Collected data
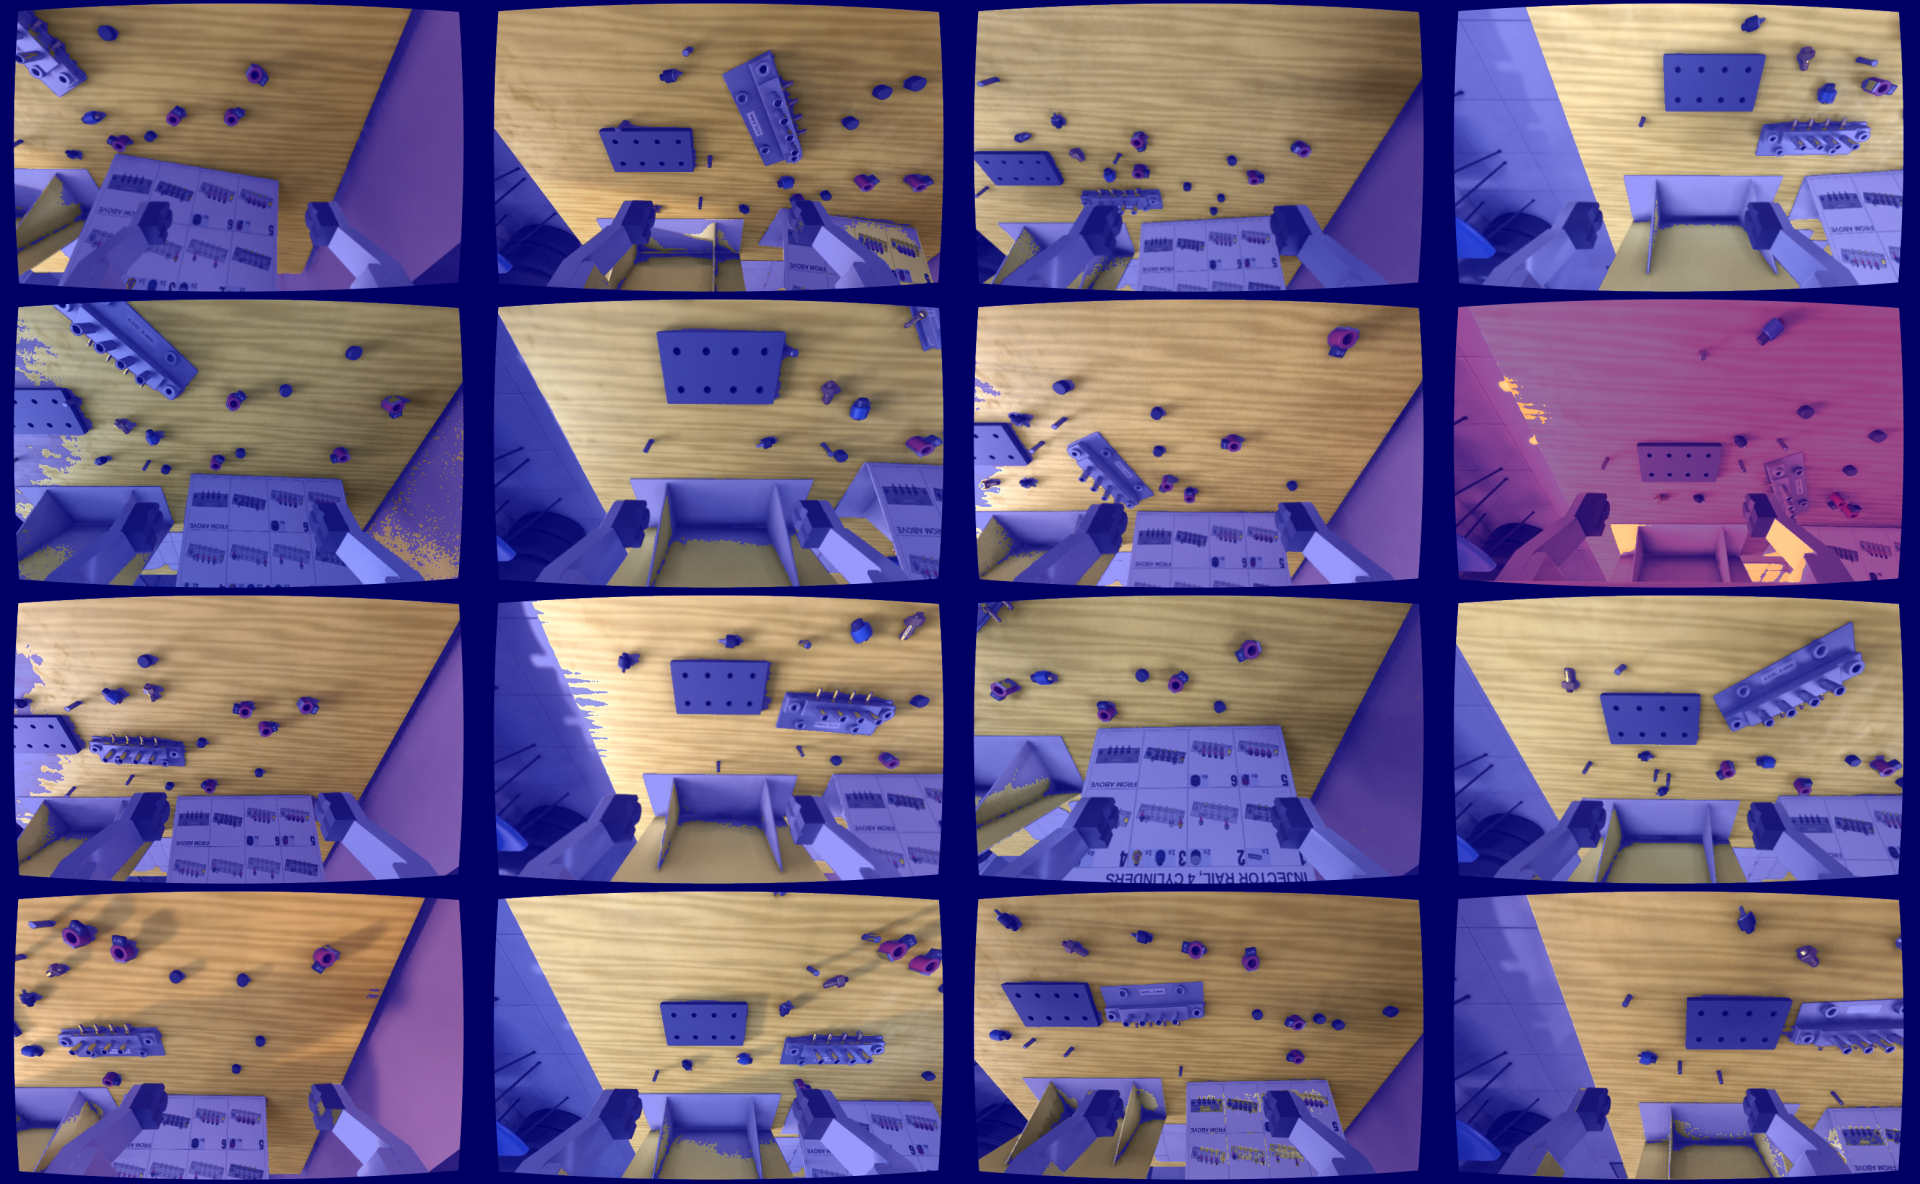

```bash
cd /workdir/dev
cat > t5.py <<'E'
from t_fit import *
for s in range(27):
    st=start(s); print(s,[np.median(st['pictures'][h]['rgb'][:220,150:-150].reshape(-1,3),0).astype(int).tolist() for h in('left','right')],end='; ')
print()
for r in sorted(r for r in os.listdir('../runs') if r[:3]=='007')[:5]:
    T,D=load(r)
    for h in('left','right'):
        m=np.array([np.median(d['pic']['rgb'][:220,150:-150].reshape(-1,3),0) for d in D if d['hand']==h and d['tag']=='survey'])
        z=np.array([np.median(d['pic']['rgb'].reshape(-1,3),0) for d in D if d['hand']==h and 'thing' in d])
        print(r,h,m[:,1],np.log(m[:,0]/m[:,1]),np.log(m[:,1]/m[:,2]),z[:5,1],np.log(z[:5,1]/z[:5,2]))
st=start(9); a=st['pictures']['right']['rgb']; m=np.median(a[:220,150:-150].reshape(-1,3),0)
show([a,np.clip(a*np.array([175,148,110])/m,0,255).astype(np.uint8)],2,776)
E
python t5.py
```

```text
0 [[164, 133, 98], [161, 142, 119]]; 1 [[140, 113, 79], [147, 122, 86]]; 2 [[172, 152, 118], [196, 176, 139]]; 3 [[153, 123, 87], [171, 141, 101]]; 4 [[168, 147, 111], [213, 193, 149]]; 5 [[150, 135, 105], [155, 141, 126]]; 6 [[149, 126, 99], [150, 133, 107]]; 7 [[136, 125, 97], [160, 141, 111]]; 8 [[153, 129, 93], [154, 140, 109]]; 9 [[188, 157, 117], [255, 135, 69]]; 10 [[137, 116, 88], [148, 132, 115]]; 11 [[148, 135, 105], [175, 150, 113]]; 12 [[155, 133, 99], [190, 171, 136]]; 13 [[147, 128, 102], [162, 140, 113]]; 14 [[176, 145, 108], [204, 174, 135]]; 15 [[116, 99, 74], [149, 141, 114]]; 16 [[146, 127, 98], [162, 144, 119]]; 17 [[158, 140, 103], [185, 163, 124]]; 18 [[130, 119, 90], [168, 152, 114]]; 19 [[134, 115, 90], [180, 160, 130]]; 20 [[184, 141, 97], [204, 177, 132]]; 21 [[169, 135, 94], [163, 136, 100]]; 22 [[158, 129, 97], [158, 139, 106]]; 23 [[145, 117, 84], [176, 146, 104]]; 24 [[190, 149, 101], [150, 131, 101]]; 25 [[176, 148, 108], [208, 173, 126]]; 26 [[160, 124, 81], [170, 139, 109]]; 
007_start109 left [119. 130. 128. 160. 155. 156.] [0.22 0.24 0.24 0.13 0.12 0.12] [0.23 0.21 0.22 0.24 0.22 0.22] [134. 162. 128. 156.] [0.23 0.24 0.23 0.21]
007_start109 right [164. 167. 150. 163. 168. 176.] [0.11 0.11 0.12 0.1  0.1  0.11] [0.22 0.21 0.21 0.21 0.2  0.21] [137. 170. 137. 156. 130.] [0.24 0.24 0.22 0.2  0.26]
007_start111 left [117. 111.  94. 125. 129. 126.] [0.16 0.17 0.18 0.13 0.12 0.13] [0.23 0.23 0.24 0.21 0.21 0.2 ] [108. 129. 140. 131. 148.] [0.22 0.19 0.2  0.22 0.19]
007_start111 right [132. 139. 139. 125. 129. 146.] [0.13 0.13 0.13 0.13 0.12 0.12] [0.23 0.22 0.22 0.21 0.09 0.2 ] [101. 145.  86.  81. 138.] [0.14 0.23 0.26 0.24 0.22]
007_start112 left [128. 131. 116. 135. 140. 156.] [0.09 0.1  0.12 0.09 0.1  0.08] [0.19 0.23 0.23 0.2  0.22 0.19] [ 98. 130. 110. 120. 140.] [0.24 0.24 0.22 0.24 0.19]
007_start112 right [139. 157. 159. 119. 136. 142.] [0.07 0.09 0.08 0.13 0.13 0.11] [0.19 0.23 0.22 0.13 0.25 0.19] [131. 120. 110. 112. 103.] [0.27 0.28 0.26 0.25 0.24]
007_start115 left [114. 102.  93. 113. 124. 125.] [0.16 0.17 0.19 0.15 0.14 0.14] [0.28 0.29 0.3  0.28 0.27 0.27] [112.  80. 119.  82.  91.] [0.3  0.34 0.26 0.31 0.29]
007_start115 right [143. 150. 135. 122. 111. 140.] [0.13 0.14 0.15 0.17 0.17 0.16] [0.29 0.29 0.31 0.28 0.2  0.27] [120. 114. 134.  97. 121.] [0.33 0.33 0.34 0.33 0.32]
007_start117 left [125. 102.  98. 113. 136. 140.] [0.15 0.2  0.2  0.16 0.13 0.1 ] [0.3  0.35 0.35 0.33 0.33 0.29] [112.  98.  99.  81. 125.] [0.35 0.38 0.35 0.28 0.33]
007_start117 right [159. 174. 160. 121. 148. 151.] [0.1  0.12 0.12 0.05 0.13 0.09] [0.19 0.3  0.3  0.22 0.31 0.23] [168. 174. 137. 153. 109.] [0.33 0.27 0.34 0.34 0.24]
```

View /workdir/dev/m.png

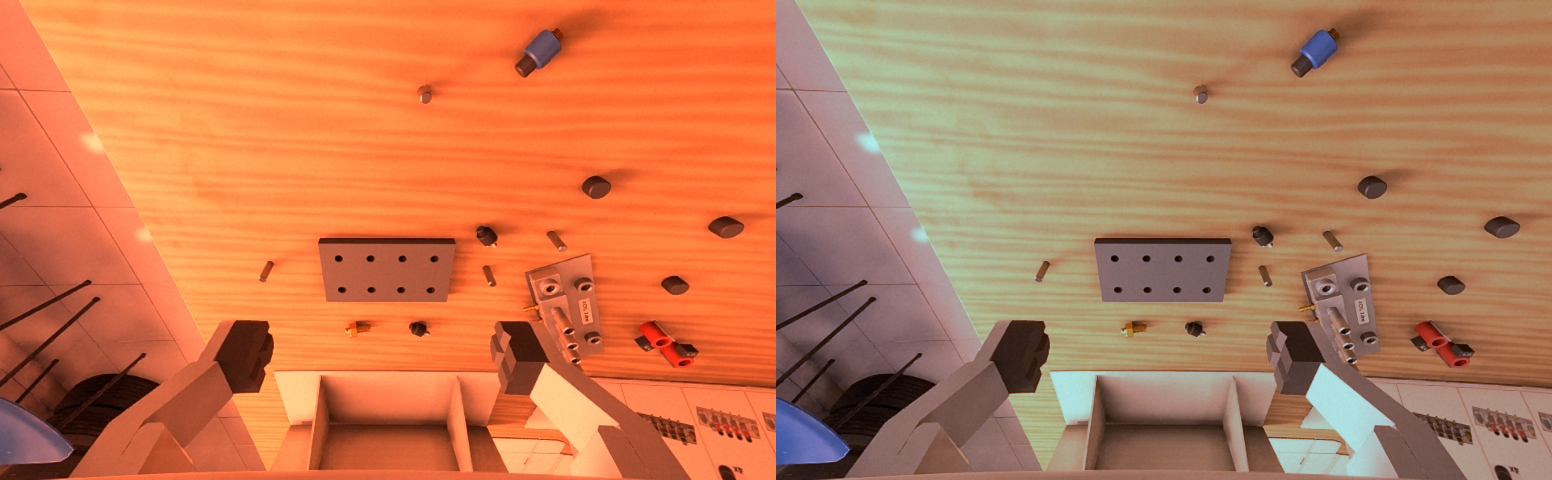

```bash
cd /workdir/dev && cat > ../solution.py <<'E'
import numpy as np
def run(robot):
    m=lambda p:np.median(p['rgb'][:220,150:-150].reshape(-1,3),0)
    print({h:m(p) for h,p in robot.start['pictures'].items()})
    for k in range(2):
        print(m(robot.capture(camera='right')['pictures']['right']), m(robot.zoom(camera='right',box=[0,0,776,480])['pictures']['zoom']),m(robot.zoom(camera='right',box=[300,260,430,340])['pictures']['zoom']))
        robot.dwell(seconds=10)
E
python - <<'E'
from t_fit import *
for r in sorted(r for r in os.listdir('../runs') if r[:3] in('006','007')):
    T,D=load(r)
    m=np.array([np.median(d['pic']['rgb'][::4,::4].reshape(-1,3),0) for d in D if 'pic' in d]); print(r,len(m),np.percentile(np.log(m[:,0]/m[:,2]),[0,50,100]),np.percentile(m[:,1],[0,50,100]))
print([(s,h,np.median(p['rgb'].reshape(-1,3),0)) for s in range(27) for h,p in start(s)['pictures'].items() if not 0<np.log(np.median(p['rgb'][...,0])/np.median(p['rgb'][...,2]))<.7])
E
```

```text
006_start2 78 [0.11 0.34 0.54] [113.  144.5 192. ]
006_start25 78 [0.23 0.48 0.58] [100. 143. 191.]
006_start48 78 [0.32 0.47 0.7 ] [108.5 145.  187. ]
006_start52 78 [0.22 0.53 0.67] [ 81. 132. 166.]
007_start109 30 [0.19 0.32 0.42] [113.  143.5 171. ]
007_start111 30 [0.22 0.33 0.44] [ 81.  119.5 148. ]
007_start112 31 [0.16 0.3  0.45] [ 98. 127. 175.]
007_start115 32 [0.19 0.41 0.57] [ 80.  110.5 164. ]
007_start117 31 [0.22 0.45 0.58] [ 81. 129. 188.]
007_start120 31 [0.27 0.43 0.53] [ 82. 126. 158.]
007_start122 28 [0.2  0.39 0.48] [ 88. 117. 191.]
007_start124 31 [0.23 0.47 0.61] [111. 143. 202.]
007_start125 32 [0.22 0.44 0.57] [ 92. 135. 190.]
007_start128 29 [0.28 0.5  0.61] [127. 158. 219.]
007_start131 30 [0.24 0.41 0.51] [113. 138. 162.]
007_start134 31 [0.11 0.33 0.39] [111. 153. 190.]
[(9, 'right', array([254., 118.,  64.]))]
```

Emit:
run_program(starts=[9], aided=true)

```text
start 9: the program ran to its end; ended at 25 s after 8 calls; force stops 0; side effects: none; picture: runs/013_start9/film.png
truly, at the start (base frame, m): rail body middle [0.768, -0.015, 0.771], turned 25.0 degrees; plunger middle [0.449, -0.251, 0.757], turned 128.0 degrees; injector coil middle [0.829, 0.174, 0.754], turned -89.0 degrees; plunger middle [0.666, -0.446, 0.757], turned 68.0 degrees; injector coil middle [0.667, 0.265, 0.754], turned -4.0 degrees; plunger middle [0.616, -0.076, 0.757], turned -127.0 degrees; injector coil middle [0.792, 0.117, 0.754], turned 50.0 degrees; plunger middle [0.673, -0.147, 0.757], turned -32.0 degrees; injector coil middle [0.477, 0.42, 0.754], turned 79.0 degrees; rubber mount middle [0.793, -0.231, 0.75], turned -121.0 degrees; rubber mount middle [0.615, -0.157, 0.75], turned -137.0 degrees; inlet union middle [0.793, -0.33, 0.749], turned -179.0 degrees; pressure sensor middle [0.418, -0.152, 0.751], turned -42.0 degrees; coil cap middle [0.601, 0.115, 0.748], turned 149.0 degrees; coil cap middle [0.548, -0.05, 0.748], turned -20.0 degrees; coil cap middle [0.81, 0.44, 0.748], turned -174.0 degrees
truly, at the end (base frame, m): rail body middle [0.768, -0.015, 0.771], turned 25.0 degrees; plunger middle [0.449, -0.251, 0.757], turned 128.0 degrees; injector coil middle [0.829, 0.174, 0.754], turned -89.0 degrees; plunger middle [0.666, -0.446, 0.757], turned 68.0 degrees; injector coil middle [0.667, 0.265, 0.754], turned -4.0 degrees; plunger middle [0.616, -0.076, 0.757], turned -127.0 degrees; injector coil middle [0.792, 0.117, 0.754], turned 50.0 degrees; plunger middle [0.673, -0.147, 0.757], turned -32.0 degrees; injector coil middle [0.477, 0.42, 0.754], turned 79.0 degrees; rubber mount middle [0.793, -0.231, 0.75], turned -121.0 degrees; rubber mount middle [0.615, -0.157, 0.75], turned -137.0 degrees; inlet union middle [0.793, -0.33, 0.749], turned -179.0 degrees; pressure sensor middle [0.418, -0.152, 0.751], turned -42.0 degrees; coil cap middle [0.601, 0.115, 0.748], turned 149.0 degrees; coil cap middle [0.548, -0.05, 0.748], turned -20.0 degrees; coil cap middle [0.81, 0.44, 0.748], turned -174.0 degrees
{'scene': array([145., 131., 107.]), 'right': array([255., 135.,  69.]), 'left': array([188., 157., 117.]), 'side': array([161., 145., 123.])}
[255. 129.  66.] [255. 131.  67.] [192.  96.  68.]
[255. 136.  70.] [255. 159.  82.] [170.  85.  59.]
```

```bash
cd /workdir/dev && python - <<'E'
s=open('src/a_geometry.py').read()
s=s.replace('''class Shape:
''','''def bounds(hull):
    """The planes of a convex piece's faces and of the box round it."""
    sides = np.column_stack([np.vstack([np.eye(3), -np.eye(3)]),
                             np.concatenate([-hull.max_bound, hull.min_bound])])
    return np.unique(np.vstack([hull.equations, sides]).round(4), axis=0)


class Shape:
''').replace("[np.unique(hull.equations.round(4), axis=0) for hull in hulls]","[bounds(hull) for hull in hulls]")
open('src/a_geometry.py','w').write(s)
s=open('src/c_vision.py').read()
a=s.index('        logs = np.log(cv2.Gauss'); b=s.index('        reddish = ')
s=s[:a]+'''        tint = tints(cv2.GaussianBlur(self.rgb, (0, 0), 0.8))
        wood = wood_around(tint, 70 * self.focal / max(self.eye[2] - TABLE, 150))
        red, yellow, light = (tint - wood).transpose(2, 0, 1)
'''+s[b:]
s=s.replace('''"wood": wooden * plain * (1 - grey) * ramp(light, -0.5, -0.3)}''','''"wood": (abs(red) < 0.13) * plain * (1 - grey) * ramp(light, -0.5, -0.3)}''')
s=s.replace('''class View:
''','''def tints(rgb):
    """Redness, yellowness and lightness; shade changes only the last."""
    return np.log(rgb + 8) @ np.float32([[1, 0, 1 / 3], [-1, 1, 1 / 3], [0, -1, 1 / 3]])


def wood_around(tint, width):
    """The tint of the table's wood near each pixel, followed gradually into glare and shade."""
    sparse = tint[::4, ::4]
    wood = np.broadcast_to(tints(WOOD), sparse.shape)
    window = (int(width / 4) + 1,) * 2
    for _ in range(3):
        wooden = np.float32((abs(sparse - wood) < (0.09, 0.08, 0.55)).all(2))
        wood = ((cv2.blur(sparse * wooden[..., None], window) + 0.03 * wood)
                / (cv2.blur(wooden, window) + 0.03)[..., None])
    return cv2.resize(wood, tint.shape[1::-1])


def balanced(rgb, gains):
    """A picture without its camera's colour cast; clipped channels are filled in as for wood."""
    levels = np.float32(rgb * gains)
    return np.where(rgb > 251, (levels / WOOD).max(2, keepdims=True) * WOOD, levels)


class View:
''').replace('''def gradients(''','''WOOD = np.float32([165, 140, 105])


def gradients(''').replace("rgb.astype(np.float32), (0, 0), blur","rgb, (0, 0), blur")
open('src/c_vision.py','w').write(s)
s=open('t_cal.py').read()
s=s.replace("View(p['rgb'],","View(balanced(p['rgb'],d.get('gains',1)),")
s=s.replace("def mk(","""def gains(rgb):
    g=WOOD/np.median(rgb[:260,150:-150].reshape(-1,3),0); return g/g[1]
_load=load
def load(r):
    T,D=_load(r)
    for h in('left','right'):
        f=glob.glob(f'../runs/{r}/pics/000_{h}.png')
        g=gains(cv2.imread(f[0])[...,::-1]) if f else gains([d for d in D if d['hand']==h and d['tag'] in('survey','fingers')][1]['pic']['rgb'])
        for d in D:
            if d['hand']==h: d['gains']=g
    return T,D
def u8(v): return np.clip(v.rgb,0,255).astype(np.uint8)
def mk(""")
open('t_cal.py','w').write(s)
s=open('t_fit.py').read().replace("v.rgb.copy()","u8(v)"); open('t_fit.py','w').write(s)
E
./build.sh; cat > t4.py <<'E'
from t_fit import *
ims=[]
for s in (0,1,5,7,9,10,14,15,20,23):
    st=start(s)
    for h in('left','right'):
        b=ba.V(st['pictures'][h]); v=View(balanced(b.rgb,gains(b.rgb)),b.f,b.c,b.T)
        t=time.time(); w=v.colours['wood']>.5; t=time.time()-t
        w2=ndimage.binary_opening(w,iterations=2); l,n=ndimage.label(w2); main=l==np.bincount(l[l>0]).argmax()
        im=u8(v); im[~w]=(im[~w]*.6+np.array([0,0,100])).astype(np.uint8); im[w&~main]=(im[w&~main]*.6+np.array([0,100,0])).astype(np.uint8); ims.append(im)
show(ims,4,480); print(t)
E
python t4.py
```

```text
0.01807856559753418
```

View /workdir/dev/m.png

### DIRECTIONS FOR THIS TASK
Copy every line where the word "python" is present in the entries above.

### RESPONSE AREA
python t5.py
python - <<'E'
cd /workdir/dev && python - <<'E'
python t4.py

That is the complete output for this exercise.